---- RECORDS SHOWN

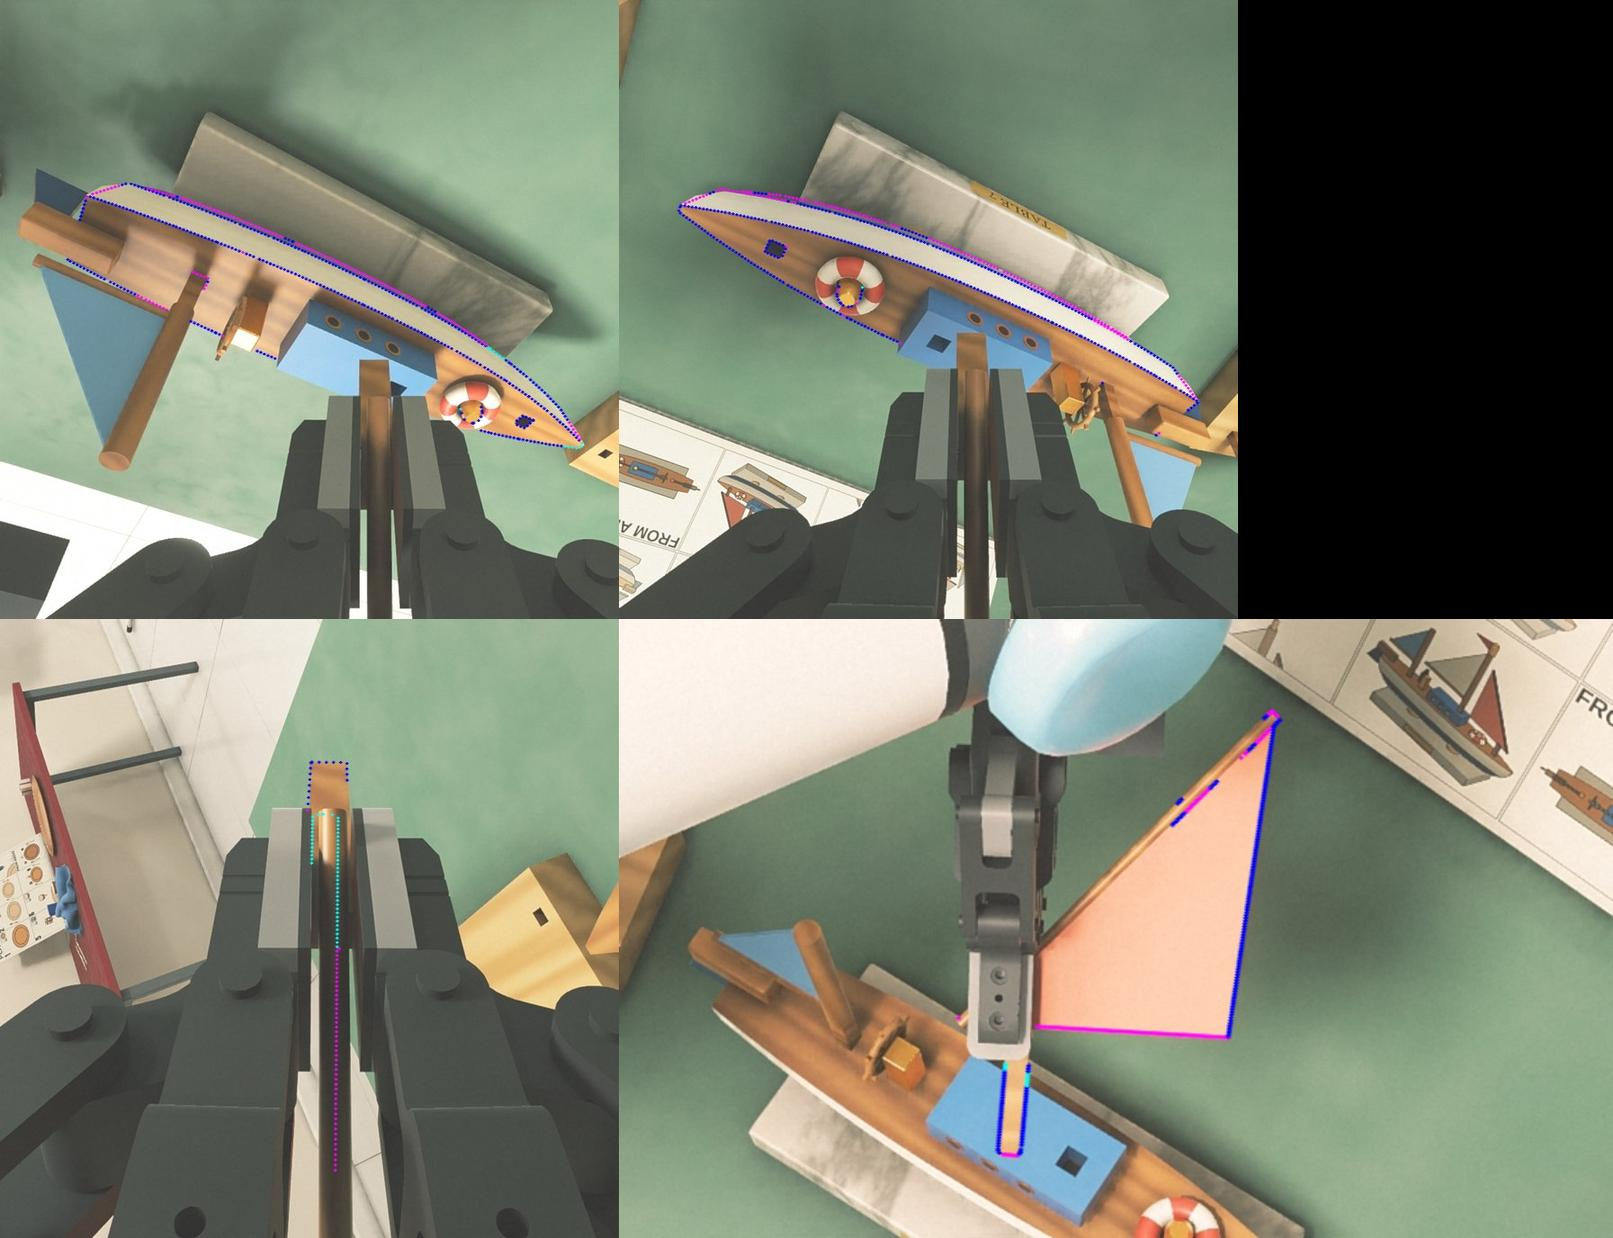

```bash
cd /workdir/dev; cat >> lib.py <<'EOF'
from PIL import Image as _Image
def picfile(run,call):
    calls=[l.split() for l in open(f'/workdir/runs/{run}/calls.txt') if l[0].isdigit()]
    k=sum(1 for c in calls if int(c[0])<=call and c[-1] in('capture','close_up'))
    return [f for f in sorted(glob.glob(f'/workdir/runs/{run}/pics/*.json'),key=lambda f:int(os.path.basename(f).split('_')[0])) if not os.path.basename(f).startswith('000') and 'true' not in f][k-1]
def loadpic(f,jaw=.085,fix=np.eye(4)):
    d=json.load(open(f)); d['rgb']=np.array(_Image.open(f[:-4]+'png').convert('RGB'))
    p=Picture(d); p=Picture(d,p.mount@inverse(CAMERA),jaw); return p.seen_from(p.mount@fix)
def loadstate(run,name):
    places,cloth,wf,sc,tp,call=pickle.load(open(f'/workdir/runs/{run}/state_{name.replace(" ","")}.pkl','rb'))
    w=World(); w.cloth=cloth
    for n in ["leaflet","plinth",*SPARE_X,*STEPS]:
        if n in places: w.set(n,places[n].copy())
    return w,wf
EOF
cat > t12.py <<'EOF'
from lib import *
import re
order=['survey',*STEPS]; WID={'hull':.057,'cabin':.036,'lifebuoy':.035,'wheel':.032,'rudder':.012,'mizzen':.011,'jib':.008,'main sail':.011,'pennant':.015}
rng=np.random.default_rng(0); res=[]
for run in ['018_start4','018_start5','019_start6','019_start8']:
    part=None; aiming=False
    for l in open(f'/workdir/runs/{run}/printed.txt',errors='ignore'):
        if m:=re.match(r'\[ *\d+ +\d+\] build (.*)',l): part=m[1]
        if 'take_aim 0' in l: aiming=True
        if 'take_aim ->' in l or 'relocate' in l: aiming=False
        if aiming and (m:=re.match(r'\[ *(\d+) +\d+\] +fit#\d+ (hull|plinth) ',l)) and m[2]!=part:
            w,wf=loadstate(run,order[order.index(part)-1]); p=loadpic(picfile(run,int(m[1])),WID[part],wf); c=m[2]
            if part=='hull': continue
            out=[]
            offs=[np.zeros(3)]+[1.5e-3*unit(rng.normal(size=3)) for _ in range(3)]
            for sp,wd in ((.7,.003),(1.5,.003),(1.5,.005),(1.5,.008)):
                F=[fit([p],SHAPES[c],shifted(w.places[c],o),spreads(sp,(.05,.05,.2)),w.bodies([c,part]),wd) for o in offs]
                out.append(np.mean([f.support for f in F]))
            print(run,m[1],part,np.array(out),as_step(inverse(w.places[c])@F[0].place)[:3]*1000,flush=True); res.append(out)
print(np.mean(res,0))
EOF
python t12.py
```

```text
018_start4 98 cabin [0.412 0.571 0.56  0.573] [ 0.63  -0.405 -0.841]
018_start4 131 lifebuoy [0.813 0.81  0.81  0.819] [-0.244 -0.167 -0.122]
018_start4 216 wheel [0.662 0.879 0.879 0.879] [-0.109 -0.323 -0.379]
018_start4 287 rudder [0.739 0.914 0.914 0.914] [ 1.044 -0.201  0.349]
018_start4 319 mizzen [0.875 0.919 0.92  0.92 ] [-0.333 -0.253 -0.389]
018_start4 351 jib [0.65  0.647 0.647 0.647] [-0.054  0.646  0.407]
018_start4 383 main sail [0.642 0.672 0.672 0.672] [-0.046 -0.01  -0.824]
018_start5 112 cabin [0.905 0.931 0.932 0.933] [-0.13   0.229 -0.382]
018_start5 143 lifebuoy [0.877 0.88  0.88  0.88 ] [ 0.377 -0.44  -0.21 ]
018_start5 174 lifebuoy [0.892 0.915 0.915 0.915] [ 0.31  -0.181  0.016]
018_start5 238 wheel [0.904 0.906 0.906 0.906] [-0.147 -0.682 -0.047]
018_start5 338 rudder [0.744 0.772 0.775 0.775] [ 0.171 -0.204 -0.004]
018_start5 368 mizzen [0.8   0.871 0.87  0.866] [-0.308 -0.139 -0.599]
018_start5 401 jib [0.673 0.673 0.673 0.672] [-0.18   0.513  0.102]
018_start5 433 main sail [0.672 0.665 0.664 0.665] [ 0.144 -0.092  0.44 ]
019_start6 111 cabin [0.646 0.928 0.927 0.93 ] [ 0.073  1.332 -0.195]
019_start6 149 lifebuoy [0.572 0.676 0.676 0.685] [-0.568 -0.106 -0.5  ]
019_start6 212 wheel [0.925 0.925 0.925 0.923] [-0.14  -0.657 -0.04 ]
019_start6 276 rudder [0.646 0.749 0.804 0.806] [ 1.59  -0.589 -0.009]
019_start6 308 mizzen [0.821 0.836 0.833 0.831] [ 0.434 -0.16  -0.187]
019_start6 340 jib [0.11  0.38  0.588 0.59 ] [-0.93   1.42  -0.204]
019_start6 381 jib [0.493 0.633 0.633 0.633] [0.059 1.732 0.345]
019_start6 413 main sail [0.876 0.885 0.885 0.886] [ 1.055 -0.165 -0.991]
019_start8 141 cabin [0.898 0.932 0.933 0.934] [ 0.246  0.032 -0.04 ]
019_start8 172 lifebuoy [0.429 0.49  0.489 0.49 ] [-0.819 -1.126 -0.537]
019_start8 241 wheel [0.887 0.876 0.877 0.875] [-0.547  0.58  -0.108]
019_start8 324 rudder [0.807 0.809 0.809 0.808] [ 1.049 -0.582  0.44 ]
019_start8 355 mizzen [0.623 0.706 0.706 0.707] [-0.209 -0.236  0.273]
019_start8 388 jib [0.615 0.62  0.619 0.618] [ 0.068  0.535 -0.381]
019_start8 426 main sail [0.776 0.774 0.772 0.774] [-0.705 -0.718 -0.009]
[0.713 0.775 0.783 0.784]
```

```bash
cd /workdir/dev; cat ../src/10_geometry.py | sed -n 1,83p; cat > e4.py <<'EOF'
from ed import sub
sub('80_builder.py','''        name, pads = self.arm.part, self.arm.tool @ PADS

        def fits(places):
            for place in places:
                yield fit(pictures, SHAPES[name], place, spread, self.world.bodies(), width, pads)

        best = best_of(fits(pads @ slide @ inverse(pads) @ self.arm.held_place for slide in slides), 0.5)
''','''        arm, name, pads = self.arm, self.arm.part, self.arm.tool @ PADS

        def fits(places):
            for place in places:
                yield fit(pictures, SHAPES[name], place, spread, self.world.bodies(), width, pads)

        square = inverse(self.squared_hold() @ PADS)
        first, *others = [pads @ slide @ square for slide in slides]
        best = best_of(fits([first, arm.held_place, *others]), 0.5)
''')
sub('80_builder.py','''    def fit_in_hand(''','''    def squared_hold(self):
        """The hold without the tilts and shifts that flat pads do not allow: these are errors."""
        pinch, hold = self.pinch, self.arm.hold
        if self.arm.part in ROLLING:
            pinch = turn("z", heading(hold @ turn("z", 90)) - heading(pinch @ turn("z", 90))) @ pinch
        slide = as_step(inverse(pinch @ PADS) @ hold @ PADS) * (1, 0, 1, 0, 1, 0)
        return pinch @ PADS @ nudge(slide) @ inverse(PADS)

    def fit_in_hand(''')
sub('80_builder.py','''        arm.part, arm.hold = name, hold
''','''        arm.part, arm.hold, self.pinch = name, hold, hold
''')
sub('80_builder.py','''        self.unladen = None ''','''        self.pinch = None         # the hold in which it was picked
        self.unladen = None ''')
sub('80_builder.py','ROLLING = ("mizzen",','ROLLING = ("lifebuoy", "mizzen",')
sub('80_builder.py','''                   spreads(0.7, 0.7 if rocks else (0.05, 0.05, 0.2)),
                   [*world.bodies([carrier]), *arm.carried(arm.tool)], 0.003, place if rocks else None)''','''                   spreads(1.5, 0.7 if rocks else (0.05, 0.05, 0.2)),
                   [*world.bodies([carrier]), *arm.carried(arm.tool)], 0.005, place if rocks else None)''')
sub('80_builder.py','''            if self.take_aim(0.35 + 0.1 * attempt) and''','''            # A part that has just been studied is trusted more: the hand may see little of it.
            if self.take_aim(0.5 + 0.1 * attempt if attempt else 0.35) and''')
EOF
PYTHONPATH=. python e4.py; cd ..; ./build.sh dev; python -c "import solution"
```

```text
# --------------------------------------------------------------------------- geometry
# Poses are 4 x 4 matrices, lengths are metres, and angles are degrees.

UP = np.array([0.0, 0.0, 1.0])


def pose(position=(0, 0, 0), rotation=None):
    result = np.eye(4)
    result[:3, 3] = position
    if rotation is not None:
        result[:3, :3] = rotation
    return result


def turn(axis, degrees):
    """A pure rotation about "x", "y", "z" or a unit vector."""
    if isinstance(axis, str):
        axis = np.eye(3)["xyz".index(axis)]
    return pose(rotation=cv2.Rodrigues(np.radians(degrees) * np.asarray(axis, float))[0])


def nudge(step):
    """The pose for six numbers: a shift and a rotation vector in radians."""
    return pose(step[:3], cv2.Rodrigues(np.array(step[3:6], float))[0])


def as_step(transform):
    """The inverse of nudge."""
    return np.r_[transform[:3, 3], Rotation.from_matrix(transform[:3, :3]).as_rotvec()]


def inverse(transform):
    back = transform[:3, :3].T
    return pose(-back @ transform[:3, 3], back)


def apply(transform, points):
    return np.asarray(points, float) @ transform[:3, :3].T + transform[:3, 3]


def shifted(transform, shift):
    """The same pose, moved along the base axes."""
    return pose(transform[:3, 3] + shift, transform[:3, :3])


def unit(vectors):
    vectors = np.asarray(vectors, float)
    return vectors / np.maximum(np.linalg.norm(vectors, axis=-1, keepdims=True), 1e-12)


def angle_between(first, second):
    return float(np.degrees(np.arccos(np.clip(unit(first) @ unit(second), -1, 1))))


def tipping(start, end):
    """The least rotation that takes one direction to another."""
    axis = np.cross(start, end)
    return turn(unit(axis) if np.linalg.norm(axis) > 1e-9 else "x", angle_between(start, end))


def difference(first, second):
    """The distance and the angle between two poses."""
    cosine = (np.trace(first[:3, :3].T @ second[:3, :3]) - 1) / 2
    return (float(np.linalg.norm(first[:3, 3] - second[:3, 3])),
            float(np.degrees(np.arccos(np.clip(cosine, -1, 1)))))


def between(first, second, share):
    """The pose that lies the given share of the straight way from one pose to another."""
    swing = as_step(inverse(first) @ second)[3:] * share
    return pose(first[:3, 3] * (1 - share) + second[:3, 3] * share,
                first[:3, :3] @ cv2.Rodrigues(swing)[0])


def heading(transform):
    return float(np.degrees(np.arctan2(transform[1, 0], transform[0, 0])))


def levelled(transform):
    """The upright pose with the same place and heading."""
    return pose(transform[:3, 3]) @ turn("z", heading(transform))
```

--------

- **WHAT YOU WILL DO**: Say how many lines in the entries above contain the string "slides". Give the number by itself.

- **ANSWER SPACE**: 2